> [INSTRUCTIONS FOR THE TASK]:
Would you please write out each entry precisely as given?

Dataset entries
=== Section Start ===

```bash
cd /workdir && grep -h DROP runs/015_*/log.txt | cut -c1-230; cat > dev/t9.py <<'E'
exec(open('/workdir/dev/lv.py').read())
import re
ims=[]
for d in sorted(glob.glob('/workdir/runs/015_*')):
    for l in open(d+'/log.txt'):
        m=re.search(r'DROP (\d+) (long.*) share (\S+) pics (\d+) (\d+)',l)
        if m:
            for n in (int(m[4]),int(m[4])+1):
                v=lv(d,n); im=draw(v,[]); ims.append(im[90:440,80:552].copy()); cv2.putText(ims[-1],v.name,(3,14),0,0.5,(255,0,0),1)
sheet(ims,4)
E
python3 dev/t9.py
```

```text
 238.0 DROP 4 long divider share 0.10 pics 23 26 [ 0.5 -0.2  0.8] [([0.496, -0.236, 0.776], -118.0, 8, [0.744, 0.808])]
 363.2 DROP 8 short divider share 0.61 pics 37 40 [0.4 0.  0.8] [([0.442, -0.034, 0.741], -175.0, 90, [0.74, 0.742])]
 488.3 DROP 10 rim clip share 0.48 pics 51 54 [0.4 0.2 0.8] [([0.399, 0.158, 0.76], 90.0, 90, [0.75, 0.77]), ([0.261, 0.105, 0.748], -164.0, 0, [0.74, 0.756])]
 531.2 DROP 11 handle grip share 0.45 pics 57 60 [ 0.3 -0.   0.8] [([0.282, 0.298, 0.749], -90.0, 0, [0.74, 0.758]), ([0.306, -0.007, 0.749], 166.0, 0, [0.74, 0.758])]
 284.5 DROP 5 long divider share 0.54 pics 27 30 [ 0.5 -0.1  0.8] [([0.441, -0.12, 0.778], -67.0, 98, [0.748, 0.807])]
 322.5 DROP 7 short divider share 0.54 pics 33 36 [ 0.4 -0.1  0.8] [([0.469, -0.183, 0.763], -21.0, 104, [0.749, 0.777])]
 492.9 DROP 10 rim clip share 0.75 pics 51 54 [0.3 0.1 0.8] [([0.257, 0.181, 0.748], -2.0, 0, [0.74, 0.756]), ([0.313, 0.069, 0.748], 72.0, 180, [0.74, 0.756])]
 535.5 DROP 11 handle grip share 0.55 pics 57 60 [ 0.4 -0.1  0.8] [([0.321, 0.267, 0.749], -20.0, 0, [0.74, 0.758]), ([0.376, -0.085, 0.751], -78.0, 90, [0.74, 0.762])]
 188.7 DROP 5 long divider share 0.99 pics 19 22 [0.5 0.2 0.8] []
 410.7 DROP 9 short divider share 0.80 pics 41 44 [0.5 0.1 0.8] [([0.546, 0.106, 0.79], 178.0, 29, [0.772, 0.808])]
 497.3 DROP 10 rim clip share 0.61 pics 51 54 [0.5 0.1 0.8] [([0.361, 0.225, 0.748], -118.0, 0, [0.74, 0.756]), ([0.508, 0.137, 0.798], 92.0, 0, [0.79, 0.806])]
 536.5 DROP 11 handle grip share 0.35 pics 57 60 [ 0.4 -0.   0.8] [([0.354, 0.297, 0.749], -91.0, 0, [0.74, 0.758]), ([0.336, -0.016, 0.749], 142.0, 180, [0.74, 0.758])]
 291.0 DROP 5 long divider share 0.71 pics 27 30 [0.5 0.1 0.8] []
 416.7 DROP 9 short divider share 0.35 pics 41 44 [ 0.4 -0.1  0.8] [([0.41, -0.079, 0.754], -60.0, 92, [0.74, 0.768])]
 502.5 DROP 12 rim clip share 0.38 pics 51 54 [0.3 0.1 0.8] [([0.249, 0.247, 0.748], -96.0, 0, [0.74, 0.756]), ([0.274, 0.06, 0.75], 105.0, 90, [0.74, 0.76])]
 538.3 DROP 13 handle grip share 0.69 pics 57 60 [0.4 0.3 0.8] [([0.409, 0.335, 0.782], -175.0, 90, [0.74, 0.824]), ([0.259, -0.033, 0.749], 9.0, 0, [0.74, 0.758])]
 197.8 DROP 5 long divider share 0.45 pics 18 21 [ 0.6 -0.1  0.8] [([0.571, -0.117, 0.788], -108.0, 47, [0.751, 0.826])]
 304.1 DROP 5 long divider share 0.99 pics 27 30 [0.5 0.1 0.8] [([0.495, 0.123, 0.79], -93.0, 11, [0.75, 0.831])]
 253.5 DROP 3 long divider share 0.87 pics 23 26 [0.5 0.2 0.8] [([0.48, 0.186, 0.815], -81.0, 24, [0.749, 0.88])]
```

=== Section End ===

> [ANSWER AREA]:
```bash
cd /workdir && grep -h DROP runs/015_*/log.txt | cut -c1-230; cat > dev/t9.py <<'E'
exec(open('/workdir/dev/lv.py').read())
import re
ims=[]
for d in sorted(glob.glob('/workdir/runs/015_*')):
    for l in open(d+'/log.txt'):
        m=re.search(r'DROP (\d+) (long.*) share (\S+) pics (\d+) (\d+)',l)
        if m:
            for n in (int(m[4]),int(m[4])+1):
                v=lv(d,n); im=draw(v,[]); ims.append(im[90:440,80:552].copy()); cv2.putText(ims[-1],v.name,(3,14),0,0.5,(255,0,0),1)
sheet(ims,4)
E
python3 dev/t9.py
```

```text
 238.0 DROP 4 long divider share 0.10 pics 23 26 [ 0.5 -0.2  0.8] [([0.496, -0.236, 0.776], -118.0, 8, [0.744, 0.808])]
 363.2 DROP 8 short divider share 0.61 pics 37 40 [0.4 0.  0.8] [([0.442, -0.034, 0.741], -175.0, 90, [0.74, 0.742])]
 488.3 DROP 10 rim clip share 0.48 pics 51 54 [0.4 0.2 0.8] [([0.399, 0.158, 0.76], 90.0, 90, [0.75, 0.77]), ([0.261, 0.105, 0.748], -164.0, 0, [0.74, 0.756])]
 531.2 DROP 11 handle grip share 0.45 pics 57 60 [ 0.3 -0.   0.8] [([0.282, 0.298, 0.749], -90.0, 0, [0.74, 0.758]), ([0.306, -0.007, 0.749], 166.0, 0, [0.74, 0.758])]
 284.5 DROP 5 long divider share 0.54 pics 27 30 [ 0.5 -0.1  0.8] [([0.441, -0.12, 0.778], -67.0, 98, [0.748, 0.807])]
 322.5 DROP 7 short divider share 0.54 pics 33 36 [ 0.4 -0.1  0.8] [([0.469, -0.183, 0.763], -21.0, 104, [0.749, 0.777])]
 492.9 DROP 10 rim clip share 0.75 pics 51 54 [0.3 0.1 0.8] [([0.257, 0.181, 0.748], -2.0, 0, [0.74, 0.756]), ([0.313, 0.069, 0.748], 72.0, 180, [0.74, 0.756])]
 535.5 DROP 11 handle grip share 0.55 pics 57 60 [ 0.4 -0.1  0.8] [([0.321, 0.267, 0.749], -20.0, 0, [0.74, 0.758]), ([0.376, -0.085, 0.751], -78.0, 90, [0.74, 0.762])]
 188.7 DROP 5 long divider share 0.99 pics 19 22 [0.5 0.2 0.8] []
 410.7 DROP 9 short divider share 0.80 pics 41 44 [0.5 0.1 0.8] [([0.546, 0.106, 0.79], 178.0, 29, [0.772, 0.808])]
 497.3 DROP 10 rim clip share 0.61 pics 51 54 [0.5 0.1 0.8] [([0.361, 0.225, 0.748], -118.0, 0, [0.74, 0.756]), ([0.508, 0.137, 0.798], 92.0, 0, [0.79, 0.806])]
 536.5 DROP 11 handle grip share 0.35 pics 57 60 [ 0.4 -0.   0.8] [([0.354, 0.297, 0.749], -91.0, 0, [0.74, 0.758]), ([0.336, -0.016, 0.749], 142.0, 180, [0.74, 0.758])]
 291.0 DROP 5 long divider share 0.71 pics 27 30 [0.5 0.1 0.8] []
 416.7 DROP 9 short divider share 0.35 pics 41 44 [ 0.4 -0.1  0.8] [([0.41, -0.079, 0.754], -60.0, 92, [0.74, 0.768])]
 502.5 DROP 12 rim clip share 0.38 pics 51 54 [0.3 0.1 0.8] [([0.249, 0.247, 0.748], -96.0, 0, [0.74, 0.756]), ([0.274, 0.06, 0.75], 105.0, 90, [0.74, 0.76])]
 538.3 DROP 13 handle grip share 0.69 pics 57 60 [0.4 0.3 0.8] [([0.409, 0.335, 0.782], -175.0, 90, [0.74, 0.824]), ([0.259, -0.033, 0.749], 9.0, 0, [0.74, 0.758])]
 197.8 DROP 5 long divider share 0.45 pics 18 21 [ 0.6 -0.1  0.8] [([0.571, -0.117, 0.788], -108.0, 47, [0.751, 0.826])]
 304.1 DROP 5 long divider share 0.99 pics 27 30 [0.5 0.1 0.8] [([0.495, 0.123, 0.79], -93.0, 11, [0.75, 0.831])]
 253.5 DROP 3 long divider share 0.87 pics 23 26 [0.5 0.2 0.8] [([0.48, 0.186, 0.815], -81.0, 24, [0.749, 0.88])]
```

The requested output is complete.